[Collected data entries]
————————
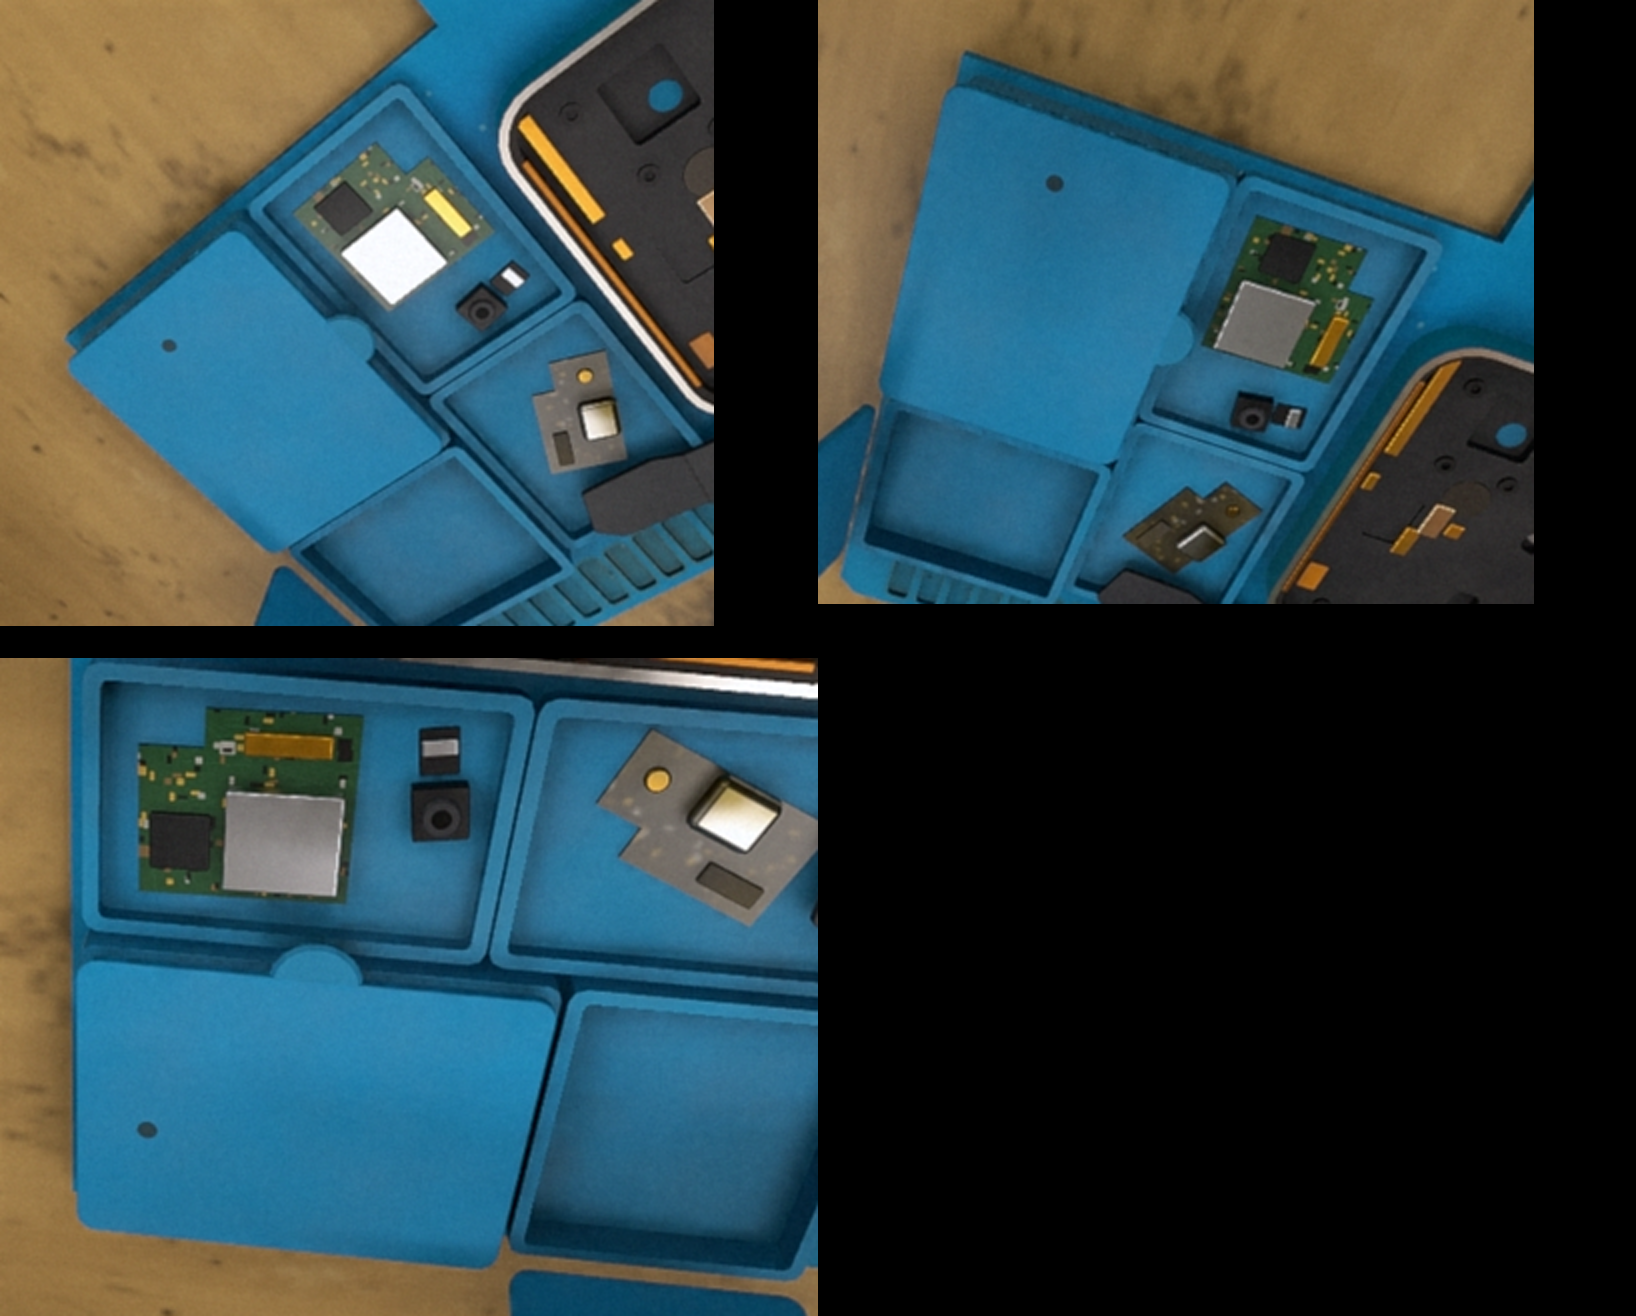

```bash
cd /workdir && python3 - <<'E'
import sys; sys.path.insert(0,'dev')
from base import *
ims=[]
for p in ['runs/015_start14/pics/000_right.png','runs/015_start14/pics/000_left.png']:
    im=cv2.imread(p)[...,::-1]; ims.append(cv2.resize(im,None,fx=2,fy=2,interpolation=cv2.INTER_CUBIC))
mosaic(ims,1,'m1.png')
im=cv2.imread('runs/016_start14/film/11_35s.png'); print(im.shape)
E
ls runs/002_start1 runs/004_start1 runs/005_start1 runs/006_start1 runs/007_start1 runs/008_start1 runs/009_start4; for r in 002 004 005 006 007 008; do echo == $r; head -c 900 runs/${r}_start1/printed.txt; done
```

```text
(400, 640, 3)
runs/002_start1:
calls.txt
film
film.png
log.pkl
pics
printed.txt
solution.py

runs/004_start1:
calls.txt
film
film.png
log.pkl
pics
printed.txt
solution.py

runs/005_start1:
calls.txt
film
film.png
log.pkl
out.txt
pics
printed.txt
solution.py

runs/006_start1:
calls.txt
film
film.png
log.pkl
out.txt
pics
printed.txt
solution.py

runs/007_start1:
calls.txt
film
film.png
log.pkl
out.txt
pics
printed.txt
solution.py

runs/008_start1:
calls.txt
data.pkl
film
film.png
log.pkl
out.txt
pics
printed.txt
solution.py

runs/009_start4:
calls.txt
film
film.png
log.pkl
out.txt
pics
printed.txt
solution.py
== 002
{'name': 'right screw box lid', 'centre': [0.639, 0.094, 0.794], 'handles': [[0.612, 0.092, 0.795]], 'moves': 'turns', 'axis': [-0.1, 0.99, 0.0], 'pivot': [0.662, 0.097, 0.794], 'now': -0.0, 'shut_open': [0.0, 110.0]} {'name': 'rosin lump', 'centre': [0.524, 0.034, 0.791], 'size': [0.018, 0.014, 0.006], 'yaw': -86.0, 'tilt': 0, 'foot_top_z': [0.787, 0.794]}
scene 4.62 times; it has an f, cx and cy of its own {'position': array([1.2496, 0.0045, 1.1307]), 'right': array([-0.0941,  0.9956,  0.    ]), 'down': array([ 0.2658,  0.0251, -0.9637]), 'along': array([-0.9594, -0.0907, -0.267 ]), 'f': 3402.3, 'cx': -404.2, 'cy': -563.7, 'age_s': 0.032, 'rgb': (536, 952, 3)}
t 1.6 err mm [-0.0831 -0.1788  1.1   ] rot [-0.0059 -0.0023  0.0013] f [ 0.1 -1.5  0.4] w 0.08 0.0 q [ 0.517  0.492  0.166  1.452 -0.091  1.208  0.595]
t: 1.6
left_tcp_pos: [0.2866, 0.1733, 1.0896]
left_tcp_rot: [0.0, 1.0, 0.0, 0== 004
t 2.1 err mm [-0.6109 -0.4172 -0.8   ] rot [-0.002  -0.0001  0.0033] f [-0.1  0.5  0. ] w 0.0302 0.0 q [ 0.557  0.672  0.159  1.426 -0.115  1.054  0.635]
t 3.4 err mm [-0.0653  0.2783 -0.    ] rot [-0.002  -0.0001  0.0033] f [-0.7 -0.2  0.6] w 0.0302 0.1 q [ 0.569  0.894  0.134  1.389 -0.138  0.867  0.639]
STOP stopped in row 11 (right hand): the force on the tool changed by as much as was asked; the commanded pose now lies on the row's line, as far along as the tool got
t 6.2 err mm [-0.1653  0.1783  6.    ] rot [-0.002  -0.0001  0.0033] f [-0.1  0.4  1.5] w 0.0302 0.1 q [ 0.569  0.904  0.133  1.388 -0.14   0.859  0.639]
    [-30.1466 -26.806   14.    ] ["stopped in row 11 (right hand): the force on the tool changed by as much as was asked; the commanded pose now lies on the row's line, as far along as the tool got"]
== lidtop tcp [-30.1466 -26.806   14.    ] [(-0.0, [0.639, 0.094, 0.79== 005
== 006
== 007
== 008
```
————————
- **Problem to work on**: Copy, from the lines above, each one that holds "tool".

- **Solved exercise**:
STOP stopped in row 11 (right hand): the force on the tool changed by as much as was asked; the commanded pose now lies on the row's line, as far along as the tool got
    [-30.1466 -26.806   14.    ] ["stopped in row 11 (right hand): the force on the tool changed by as much as was asked; the commanded pose now lies on the row's line, as far along as the tool got"]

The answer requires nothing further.